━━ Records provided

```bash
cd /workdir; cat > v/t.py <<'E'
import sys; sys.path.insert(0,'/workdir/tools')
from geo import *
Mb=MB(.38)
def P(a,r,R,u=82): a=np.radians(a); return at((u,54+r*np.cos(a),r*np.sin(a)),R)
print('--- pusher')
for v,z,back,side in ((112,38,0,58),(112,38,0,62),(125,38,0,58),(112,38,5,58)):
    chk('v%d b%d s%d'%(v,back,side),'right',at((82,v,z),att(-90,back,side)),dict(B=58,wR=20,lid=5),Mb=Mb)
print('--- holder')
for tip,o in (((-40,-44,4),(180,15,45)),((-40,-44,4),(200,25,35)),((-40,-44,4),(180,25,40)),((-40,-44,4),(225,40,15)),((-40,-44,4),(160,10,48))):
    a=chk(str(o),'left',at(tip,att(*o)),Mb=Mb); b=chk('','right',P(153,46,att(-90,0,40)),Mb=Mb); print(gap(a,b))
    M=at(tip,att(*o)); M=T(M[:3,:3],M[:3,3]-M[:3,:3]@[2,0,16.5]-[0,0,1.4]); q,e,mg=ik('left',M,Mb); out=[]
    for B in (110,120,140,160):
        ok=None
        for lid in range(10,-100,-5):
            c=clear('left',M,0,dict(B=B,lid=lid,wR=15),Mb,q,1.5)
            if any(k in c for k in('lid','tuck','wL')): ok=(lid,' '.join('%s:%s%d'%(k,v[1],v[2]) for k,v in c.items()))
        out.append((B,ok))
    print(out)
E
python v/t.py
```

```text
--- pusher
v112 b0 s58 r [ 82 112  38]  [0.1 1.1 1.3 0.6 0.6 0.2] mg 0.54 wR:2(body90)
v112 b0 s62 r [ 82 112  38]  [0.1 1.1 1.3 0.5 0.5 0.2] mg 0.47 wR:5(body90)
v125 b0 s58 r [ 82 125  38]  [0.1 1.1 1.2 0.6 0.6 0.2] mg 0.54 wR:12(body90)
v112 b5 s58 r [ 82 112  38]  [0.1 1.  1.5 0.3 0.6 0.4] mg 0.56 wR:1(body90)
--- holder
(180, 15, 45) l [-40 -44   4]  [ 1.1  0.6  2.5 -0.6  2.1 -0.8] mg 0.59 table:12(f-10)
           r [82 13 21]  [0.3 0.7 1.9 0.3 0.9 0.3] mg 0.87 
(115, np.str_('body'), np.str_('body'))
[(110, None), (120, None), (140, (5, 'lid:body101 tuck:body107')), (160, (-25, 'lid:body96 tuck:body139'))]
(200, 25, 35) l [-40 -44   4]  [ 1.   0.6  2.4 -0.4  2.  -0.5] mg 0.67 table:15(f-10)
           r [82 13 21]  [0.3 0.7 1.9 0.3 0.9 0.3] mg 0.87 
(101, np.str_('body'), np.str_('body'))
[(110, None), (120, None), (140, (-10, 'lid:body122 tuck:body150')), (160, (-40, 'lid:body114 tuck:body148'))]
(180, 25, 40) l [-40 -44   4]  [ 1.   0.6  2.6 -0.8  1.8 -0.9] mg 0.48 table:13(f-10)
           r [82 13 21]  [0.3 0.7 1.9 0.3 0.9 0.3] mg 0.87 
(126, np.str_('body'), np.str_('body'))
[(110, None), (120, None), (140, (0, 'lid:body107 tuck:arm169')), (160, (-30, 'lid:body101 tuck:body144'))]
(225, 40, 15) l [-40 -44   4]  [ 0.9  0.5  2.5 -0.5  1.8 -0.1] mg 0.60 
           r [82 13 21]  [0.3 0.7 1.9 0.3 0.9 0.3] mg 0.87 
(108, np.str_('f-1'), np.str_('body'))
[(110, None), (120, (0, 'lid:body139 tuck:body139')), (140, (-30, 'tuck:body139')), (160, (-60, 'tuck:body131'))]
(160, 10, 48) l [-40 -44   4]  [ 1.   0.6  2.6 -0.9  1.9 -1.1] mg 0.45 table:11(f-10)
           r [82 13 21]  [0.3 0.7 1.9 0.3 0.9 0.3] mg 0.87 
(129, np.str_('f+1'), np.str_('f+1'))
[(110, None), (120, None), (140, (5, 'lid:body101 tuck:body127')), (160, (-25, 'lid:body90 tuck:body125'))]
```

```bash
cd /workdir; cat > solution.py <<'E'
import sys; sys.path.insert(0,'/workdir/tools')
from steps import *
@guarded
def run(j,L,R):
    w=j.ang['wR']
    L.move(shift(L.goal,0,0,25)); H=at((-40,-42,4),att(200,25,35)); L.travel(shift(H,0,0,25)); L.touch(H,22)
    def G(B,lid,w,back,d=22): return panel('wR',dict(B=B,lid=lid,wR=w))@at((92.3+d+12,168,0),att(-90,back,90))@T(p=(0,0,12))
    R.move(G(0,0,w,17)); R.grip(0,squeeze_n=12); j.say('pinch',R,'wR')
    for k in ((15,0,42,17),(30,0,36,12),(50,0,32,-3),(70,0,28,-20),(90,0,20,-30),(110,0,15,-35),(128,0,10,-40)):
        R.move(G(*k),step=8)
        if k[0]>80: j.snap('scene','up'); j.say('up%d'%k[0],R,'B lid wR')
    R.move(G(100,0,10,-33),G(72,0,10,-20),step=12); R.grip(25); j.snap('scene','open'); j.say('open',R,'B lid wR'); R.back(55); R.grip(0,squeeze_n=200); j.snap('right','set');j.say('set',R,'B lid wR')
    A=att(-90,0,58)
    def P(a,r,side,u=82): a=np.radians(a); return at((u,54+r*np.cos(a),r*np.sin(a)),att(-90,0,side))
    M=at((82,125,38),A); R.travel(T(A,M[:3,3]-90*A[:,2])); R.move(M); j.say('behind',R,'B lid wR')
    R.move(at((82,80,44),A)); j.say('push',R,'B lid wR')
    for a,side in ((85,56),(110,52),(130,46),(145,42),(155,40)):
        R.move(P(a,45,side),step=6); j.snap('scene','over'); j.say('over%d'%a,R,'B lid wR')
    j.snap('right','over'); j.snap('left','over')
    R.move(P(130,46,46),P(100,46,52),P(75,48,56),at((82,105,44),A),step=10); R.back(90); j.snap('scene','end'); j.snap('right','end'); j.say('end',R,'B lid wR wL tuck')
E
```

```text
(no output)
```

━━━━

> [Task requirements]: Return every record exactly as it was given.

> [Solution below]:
```bash
cd /workdir; cat > v/t.py <<'E'
import sys; sys.path.insert(0,'/workdir/tools')
from geo import *
Mb=MB(.38)
def P(a,r,R,u=82): a=np.radians(a); return at((u,54+r*np.cos(a),r*np.sin(a)),R)
print('--- pusher')
for v,z,back,side in ((112,38,0,58),(112,38,0,62),(125,38,0,58),(112,38,5,58)):
    chk('v%d b%d s%d'%(v,back,side),'right',at((82,v,z),att(-90,back,side)),dict(B=58,wR=20,lid=5),Mb=Mb)
print('--- holder')
for tip,o in (((-40,-44,4),(180,15,45)),((-40,-44,4),(200,25,35)),((-40,-44,4),(180,25,40)),((-40,-44,4),(225,40,15)),((-40,-44,4),(160,10,48))):
    a=chk(str(o),'left',at(tip,att(*o)),Mb=Mb); b=chk('','right',P(153,46,att(-90,0,40)),Mb=Mb); print(gap(a,b))
    M=at(tip,att(*o)); M=T(M[:3,:3],M[:3,3]-M[:3,:3]@[2,0,16.5]-[0,0,1.4]); q,e,mg=ik('left',M,Mb); out=[]
    for B in (110,120,140,160):
        ok=None
        for lid in range(10,-100,-5):
            c=clear('left',M,0,dict(B=B,lid=lid,wR=15),Mb,q,1.5)
            if any(k in c for k in('lid','tuck','wL')): ok=(lid,' '.join('%s:%s%d'%(k,v[1],v[2]) for k,v in c.items()))
        out.append((B,ok))
    print(out)
E
python v/t.py
```

```text
--- pusher
v112 b0 s58 r [ 82 112  38]  [0.1 1.1 1.3 0.6 0.6 0.2] mg 0.54 wR:2(body90)
v112 b0 s62 r [ 82 112  38]  [0.1 1.1 1.3 0.5 0.5 0.2] mg 0.47 wR:5(body90)
v125 b0 s58 r [ 82 125  38]  [0.1 1.1 1.2 0.6 0.6 0.2] mg 0.54 wR:12(body90)
v112 b5 s58 r [ 82 112  38]  [0.1 1.  1.5 0.3 0.6 0.4] mg 0.56 wR:1(body90)
--- holder
(180, 15, 45) l [-40 -44   4]  [ 1.1  0.6  2.5 -0.6  2.1 -0.8] mg 0.59 table:12(f-10)
           r [82 13 21]  [0.3 0.7 1.9 0.3 0.9 0.3] mg 0.87 
(115, np.str_('body'), np.str_('body'))
[(110, None), (120, None), (140, (5, 'lid:body101 tuck:body107')), (160, (-25, 'lid:body96 tuck:body139'))]
(200, 25, 35) l [-40 -44   4]  [ 1.   0.6  2.4 -0.4  2.  -0.5] mg 0.67 table:15(f-10)
           r [82 13 21]  [0.3 0.7 1.9 0.3 0.9 0.3] mg 0.87 
(101, np.str_('body'), np.str_('body'))
[(110, None), (120, None), (140, (-10, 'lid:body122 tuck:body150')), (160, (-40, 'lid:body114 tuck:body148'))]
(180, 25, 40) l [-40 -44   4]  [ 1.   0.6  2.6 -0.8  1.8 -0.9] mg 0.48 table:13(f-10)
           r [82 13 21]  [0.3 0.7 1.9 0.3 0.9 0.3] mg 0.87 
(126, np.str_('body'), np.str_('body'))
[(110, None), (120, None), (140, (0, 'lid:body107 tuck:arm169')), (160, (-30, 'lid:body101 tuck:body144'))]
(225, 40, 15) l [-40 -44   4]  [ 0.9  0.5  2.5 -0.5  1.8 -0.1] mg 0.60 
           r [82 13 21]  [0.3 0.7 1.9 0.3 0.9 0.3] mg 0.87 
(108, np.str_('f-1'), np.str_('body'))
[(110, None), (120, (0, 'lid:body139 tuck:body139')), (140, (-30, 'tuck:body139')), (160, (-60, 'tuck:body131'))]
(160, 10, 48) l [-40 -44   4]  [ 1.   0.6  2.6 -0.9  1.9 -1.1] mg 0.45 table:11(f-10)
           r [82 13 21]  [0.3 0.7 1.9 0.3 0.9 0.3] mg 0.87 
(129, np.str_('f+1'), np.str_('f+1'))
[(110, None), (120, None), (140, (5, 'lid:body101 tuck:body127')), (160, (-25, 'lid:body90 tuck:body125'))]
```

```bash
cd /workdir; cat > solution.py <<'E'
import sys; sys.path.insert(0,'/workdir/tools')
from steps import *
@guarded
def run(j,L,R):
    w=j.ang['wR']
    L.move(shift(L.goal,0,0,25)); H=at((-40,-42,4),att(200,25,35)); L.travel(shift(H,0,0,25)); L.touch(H,22)
    def G(B,lid,w,back,d=22): return panel('wR',dict(B=B,lid=lid,wR=w))@at((92.3+d+12,168,0),att(-90,back,90))@T(p=(0,0,12))
    R.move(G(0,0,w,17)); R.grip(0,squeeze_n=12); j.say('pinch',R,'wR')
    for k in ((15,0,42,17),(30,0,36,12),(50,0,32,-3),(70,0,28,-20),(90,0,20,-30),(110,0,15,-35),(128,0,10,-40)):
        R.move(G(*k),step=8)
        if k[0]>80: j.snap('scene','up'); j.say('up%d'%k[0],R,'B lid wR')
    R.move(G(100,0,10,-33),G(72,0,10,-20),step=12); R.grip(25); j.snap('scene','open'); j.say('open',R,'B lid wR'); R.back(55); R.grip(0,squeeze_n=200); j.snap('right','set');j.say('set',R,'B lid wR')
    A=att(-90,0,58)
    def P(a,r,side,u=82): a=np.radians(a); return at((u,54+r*np.cos(a),r*np.sin(a)),att(-90,0,side))
    M=at((82,125,38),A); R.travel(T(A,M[:3,3]-90*A[:,2])); R.move(M); j.say('behind',R,'B lid wR')
    R.move(at((82,80,44),A)); j.say('push',R,'B lid wR')
    for a,side in ((85,56),(110,52),(130,46),(145,42),(155,40)):
        R.move(P(a,45,side),step=6); j.snap('scene','over'); j.say('over%d'%a,R,'B lid wR')
    j.snap('right','over'); j.snap('left','over')
    R.move(P(130,46,46),P(100,46,52),P(75,48,56),at((82,105,44),A),step=10); R.back(90); j.snap('scene','end'); j.snap('right','end'); j.say('end',R,'B lid wR wL tuck')
E
```

```text
(no output)
```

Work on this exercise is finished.